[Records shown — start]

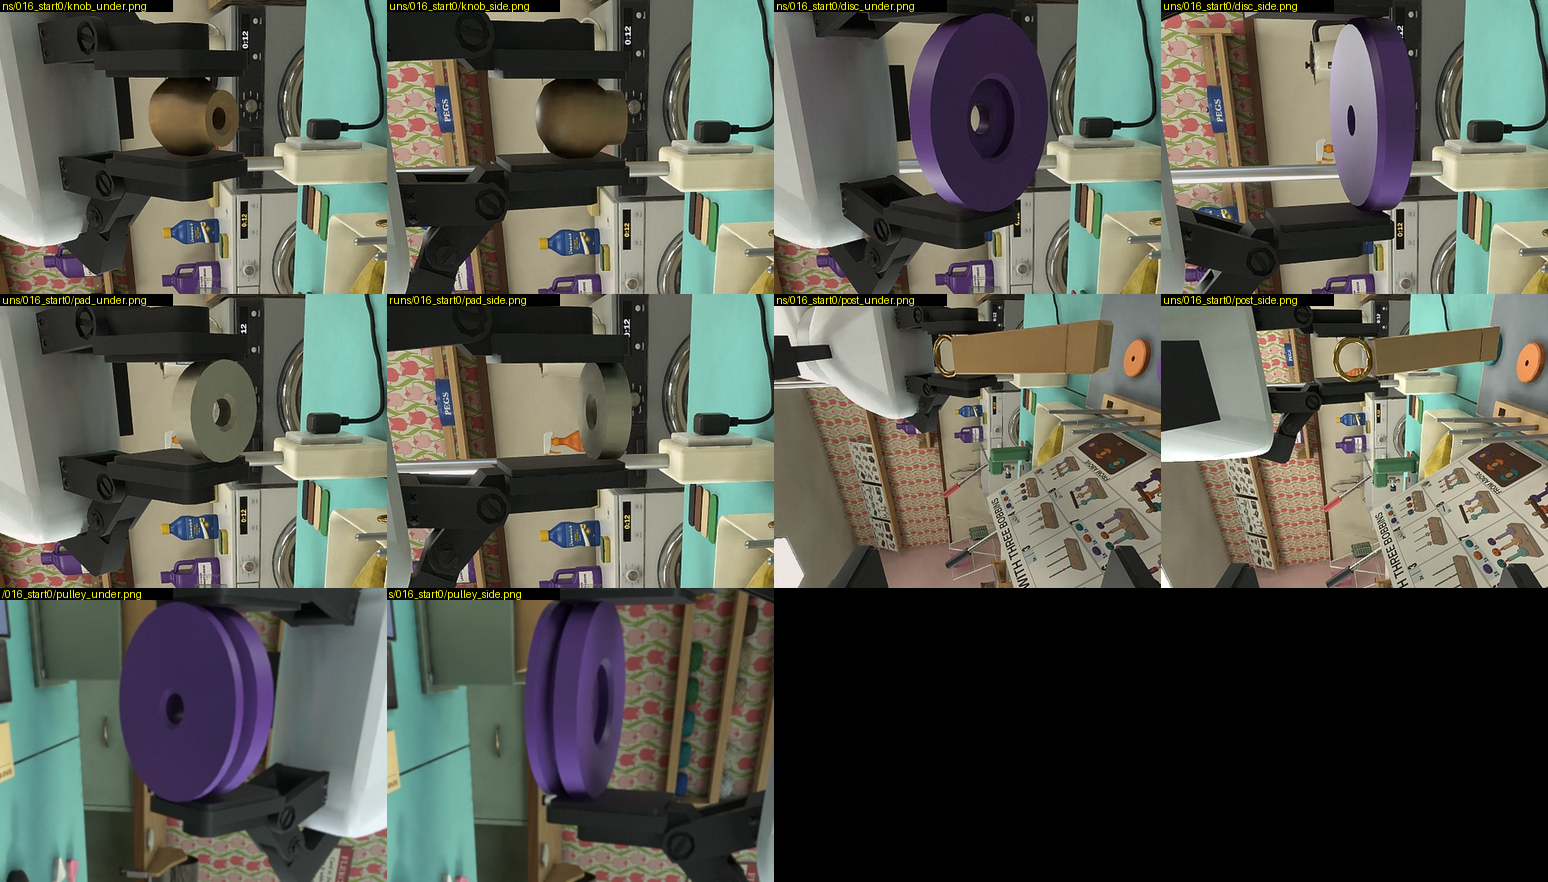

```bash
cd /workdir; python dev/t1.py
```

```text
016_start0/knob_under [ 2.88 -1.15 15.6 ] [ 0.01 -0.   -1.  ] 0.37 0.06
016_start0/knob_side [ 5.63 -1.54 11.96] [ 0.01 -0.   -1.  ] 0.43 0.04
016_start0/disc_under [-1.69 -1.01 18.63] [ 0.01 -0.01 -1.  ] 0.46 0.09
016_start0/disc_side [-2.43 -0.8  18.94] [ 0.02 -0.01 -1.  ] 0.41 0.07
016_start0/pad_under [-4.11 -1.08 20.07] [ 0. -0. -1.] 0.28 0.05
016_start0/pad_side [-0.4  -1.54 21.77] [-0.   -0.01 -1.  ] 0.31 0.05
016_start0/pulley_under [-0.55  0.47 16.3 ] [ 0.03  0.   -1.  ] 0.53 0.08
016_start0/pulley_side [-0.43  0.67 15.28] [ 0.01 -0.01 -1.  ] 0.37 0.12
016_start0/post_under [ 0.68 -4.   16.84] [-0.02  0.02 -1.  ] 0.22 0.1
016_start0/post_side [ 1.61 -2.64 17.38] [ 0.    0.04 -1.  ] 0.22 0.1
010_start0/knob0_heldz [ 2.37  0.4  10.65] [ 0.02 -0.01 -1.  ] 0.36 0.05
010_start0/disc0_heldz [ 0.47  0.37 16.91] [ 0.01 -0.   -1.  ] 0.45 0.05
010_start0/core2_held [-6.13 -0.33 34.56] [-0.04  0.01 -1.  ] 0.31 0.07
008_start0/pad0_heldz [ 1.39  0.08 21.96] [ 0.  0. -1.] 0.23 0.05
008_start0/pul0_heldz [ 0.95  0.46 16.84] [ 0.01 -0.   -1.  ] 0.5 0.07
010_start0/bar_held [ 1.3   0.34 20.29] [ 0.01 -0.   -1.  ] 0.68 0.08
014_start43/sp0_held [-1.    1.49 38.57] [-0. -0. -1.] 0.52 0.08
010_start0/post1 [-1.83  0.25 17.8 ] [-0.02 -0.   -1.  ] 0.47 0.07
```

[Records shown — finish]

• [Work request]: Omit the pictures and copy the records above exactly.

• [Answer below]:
```bash
cd /workdir; python dev/t1.py
```

```text
016_start0/knob_under [ 2.88 -1.15 15.6 ] [ 0.01 -0.   -1.  ] 0.37 0.06
016_start0/knob_side [ 5.63 -1.54 11.96] [ 0.01 -0.   -1.  ] 0.43 0.04
016_start0/disc_under [-1.69 -1.01 18.63] [ 0.01 -0.01 -1.  ] 0.46 0.09
016_start0/disc_side [-2.43 -0.8  18.94] [ 0.02 -0.01 -1.  ] 0.41 0.07
016_start0/pad_under [-4.11 -1.08 20.07] [ 0. -0. -1.] 0.28 0.05
016_start0/pad_side [-0.4  -1.54 21.77] [-0.   -0.01 -1.  ] 0.31 0.05
016_start0/pulley_under [-0.55  0.47 16.3 ] [ 0.03  0.   -1.  ] 0.53 0.08
016_start0/pulley_side [-0.43  0.67 15.28] [ 0.01 -0.01 -1.  ] 0.37 0.12
016_start0/post_under [ 0.68 -4.   16.84] [-0.02  0.02 -1.  ] 0.22 0.1
016_start0/post_side [ 1.61 -2.64 17.38] [ 0.    0.04 -1.  ] 0.22 0.1
010_start0/knob0_heldz [ 2.37  0.4  10.65] [ 0.02 -0.01 -1.  ] 0.36 0.05
010_start0/disc0_heldz [ 0.47  0.37 16.91] [ 0.01 -0.   -1.  ] 0.45 0.05
010_start0/core2_held [-6.13 -0.33 34.56] [-0.04  0.01 -1.  ] 0.31 0.07
008_start0/pad0_heldz [ 1.39  0.08 21.96] [ 0.  0. -1.] 0.23 0.05
008_start0/pul0_heldz [ 0.95  0.46 16.84] [ 0.01 -0.   -1.  ] 0.5 0.07
010_start0/bar_held [ 1.3   0.34 20.29] [ 0.01 -0.   -1.  ] 0.68 0.08
014_start43/sp0_held [-1.    1.49 38.57] [-0. -0. -1.] 0.52 0.08
010_start0/post1 [-1.83  0.25 17.8 ] [-0.02 -0.   -1.  ] 0.47 0.07
```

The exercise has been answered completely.